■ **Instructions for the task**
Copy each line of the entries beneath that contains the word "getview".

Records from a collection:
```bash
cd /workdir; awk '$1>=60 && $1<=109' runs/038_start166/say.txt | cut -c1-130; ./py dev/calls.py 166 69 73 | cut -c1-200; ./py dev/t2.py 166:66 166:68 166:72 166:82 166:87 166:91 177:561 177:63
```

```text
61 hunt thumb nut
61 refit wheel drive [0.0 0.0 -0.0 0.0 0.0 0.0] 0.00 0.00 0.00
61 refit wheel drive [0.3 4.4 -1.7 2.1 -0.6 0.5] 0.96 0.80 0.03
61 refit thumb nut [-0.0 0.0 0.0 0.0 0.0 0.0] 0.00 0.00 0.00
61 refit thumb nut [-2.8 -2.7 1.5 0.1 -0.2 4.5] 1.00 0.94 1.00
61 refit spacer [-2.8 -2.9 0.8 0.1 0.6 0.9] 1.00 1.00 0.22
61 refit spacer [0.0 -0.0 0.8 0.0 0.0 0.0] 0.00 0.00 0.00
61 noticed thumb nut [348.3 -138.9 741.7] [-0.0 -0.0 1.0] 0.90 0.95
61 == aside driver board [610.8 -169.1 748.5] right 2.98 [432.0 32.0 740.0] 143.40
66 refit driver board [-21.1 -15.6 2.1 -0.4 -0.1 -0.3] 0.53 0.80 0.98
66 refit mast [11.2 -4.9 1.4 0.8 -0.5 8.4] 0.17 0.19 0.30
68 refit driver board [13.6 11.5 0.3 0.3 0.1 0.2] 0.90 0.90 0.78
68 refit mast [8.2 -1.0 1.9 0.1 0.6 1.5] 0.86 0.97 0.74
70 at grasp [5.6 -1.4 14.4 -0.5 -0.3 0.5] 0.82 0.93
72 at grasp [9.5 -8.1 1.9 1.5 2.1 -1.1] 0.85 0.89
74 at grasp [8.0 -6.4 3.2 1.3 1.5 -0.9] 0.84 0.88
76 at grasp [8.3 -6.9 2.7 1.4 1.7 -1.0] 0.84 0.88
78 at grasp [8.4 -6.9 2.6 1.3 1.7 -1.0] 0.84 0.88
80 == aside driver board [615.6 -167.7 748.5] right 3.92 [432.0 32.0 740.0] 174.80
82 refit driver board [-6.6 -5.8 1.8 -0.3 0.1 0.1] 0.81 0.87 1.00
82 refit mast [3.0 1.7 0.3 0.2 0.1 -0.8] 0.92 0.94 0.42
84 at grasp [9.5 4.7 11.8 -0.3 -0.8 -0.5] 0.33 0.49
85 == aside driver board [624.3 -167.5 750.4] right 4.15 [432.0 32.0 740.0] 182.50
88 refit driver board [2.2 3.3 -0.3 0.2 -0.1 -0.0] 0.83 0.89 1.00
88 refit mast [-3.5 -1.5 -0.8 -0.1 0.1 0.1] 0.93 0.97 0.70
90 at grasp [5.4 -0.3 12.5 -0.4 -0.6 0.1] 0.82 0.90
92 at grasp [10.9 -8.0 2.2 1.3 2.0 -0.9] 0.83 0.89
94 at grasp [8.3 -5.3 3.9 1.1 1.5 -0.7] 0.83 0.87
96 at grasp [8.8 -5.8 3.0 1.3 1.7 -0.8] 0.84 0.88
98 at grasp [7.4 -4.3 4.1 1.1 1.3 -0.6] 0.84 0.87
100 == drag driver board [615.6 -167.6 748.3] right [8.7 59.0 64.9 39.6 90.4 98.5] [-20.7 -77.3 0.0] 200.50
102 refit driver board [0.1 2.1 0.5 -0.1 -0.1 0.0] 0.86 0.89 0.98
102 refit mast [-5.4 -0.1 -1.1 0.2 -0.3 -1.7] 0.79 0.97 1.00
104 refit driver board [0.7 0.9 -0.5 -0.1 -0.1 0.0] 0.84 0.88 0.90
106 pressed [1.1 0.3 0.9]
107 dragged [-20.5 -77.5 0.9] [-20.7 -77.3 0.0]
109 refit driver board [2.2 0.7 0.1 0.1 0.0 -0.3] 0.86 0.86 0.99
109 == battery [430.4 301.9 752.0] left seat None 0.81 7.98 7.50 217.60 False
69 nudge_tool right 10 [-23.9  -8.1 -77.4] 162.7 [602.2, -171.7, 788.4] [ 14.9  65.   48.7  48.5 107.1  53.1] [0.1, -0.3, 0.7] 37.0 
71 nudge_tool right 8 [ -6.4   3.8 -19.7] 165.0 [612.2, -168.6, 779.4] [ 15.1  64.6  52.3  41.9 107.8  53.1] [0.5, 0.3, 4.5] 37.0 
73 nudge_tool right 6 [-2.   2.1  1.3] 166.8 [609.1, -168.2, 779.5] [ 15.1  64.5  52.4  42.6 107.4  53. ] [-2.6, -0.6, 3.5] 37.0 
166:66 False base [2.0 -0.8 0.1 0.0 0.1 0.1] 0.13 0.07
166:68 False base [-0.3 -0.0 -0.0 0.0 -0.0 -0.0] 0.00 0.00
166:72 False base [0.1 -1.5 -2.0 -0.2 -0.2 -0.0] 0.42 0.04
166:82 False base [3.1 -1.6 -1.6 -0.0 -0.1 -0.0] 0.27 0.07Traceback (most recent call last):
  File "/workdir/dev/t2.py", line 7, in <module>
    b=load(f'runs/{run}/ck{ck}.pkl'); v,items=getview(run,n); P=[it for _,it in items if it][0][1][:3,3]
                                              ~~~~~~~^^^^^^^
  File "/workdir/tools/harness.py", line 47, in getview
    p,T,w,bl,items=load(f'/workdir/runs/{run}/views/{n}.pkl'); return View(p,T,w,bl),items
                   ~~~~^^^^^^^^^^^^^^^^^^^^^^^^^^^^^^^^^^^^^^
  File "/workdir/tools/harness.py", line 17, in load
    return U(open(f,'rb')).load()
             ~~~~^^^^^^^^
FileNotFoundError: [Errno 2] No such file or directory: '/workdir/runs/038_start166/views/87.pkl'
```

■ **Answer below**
    b=load(f'runs/{run}/ck{ck}.pkl'); v,items=getview(run,n); P=[it for _,it in items if it][0][1][:3,3]
  File "/workdir/tools/harness.py", line 47, in getview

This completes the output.